Project Beneficiary

Deaf Students attending the Institute

Project Start

Jun2016 – Jun 2017

Objective

To undertake literacy support, economic empowerment and facilities improvement project.

Scope

  1. Potable Water
  2. Facility Improvement – Dormitories, Dining and Tuition Block
  3. Drip Irrigation
  4. Text and Curriculum Books Support

Background

The Deaf Youth need special training so as to integrate them into economic activities and provide them with self supporting skills and trades. One way is through technical tertiary education. The vision is to ensure they are trained, employable, or able to get into self employment. Karen Technical Training Institute for the Deaf is a Public Institution started in 1990. It was an initiative of The Kenya Society for the Deaf Children (K.S.D.C), a first that now serves the East Africa region as well as Somalia, Ethiopia and Mozambique. It is the highest vocational institution for deaf youth to train in Technical Courses (TIVET) in Kenya and the only tertiary technical training outlet for deaf students.

The existing tuition block at the Karen Technical Training Institute for the Deaf, lacks windows, doors, safety rails on the upper floors and stairs and plastering on the walls/ floors. This makes the tuition rooms windy, cold and dusty. In addition, the upper level corridor and stair case has no protective railing (see attached photos) – a complete safety hazard.

Currently the institute has 150 students, staggered into 4 different courses and each course has students in 3 different years. This complex iteration share fewer than 10 tuition rooms, which is the bear minimum they need to run effective tuitions. The proposed project seeks to ensure that the tuition block at the Institute is safe and meets health and occupation standards, and in that way increase the institute’s tuition capacity by making 6 more tuition rooms usable.
The same can be said about the deplorable state of the dormitories and dining hall which have leaking roofs, no potable water, broken windows.
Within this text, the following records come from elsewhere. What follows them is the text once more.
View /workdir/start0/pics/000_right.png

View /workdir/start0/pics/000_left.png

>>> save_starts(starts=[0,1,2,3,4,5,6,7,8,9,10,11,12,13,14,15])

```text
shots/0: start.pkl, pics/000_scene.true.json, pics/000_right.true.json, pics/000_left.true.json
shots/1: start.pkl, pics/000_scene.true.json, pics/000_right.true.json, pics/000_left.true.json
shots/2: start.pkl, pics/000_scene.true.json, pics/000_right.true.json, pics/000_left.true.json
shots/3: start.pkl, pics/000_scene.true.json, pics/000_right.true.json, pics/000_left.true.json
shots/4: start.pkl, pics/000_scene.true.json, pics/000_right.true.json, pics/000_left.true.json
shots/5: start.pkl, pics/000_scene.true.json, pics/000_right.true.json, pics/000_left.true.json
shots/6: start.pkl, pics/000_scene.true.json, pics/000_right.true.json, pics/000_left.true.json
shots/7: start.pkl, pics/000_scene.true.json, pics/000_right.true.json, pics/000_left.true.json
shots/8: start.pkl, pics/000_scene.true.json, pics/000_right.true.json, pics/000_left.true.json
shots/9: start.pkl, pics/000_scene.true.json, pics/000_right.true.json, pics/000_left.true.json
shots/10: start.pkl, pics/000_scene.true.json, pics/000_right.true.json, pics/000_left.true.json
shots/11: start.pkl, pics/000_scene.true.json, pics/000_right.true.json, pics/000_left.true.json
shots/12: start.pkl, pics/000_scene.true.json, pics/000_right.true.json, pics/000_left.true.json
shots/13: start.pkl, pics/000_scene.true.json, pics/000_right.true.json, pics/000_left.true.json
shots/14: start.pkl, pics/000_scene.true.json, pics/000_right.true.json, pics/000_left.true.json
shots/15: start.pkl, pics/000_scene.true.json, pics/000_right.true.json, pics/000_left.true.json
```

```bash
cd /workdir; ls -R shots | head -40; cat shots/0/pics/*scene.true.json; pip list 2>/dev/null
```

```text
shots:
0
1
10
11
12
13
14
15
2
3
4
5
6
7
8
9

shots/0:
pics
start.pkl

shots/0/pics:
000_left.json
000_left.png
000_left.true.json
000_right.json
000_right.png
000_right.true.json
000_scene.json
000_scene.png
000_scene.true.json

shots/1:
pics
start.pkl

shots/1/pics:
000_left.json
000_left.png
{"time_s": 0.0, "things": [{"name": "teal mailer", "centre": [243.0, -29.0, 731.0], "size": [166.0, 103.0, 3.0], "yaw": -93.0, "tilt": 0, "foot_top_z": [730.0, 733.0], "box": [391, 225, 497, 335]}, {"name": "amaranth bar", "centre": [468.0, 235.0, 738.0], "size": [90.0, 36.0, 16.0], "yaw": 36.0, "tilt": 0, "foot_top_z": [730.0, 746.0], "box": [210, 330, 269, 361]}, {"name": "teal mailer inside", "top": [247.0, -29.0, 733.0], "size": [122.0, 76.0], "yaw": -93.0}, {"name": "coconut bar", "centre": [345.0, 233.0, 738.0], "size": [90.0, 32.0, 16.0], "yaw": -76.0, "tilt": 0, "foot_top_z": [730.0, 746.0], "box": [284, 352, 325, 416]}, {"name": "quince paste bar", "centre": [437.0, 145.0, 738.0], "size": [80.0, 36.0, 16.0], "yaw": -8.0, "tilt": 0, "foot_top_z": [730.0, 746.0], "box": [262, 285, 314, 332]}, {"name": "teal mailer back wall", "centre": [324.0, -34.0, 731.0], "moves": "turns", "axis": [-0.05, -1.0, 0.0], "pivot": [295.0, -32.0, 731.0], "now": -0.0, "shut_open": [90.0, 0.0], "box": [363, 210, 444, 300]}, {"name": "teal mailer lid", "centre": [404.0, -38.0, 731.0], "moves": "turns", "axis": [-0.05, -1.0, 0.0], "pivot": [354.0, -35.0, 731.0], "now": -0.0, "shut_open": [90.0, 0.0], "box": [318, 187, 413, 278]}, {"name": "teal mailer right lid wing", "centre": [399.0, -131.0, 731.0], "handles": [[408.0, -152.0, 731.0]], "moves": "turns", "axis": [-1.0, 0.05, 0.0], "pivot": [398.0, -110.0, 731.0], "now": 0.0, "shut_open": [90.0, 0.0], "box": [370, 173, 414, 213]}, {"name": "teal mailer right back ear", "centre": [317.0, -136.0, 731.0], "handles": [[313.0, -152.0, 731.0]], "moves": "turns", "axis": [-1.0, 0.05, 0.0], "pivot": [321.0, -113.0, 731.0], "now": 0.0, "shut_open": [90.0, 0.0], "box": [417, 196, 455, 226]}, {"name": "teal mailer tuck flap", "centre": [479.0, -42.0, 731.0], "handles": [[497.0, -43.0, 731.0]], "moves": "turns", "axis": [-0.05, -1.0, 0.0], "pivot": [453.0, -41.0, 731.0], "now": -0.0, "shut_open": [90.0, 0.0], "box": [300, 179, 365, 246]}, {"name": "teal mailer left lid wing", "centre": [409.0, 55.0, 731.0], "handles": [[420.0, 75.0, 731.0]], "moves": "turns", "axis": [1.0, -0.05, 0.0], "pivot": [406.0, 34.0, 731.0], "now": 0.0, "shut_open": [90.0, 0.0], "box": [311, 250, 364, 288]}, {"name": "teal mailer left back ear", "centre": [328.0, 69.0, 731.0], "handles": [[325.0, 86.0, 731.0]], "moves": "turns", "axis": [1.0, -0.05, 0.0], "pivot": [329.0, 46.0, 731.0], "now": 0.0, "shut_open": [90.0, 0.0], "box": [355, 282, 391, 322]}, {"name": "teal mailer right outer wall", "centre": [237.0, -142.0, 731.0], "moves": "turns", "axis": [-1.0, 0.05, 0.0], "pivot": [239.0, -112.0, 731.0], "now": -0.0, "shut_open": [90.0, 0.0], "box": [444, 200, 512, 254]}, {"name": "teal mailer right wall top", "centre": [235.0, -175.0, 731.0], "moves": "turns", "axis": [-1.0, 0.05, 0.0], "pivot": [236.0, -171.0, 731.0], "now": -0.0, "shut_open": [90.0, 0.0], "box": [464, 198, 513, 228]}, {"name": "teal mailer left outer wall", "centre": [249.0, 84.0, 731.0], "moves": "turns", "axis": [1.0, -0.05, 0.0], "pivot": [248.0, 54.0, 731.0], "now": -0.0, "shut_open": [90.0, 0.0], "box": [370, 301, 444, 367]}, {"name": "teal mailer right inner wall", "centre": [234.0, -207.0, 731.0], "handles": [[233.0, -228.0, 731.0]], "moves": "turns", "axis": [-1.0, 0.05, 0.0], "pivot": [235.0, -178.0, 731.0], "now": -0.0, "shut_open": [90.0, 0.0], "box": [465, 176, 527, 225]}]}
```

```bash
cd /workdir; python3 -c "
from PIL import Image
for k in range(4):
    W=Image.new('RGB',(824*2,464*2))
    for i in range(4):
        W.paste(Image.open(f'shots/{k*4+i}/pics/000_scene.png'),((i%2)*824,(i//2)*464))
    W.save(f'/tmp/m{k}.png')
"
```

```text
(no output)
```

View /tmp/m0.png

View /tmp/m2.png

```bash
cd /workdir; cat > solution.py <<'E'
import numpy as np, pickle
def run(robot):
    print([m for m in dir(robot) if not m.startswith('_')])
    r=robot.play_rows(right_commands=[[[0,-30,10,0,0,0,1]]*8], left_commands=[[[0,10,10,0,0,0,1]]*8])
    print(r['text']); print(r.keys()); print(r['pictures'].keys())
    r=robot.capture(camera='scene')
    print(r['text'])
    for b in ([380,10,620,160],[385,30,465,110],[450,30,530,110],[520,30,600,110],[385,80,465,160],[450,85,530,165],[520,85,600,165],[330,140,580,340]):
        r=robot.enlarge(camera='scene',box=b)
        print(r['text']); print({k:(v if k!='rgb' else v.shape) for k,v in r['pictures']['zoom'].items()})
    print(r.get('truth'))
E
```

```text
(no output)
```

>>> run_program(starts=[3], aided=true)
In addition, because of the inadequate Government funding, the institute needs to find ways to supplement their income and Rotary Club of Karen will finance a drip irrigation project as the start of a longer term food sustenance and income generating initiative. So far Rotary Club of Karen have rehabilitated the borehole, though the generous in-kind donation of Davis Shirtliff ltd. Rotary will improve the piping to the facilities and connect the same water to the drip irrigation facility once completed.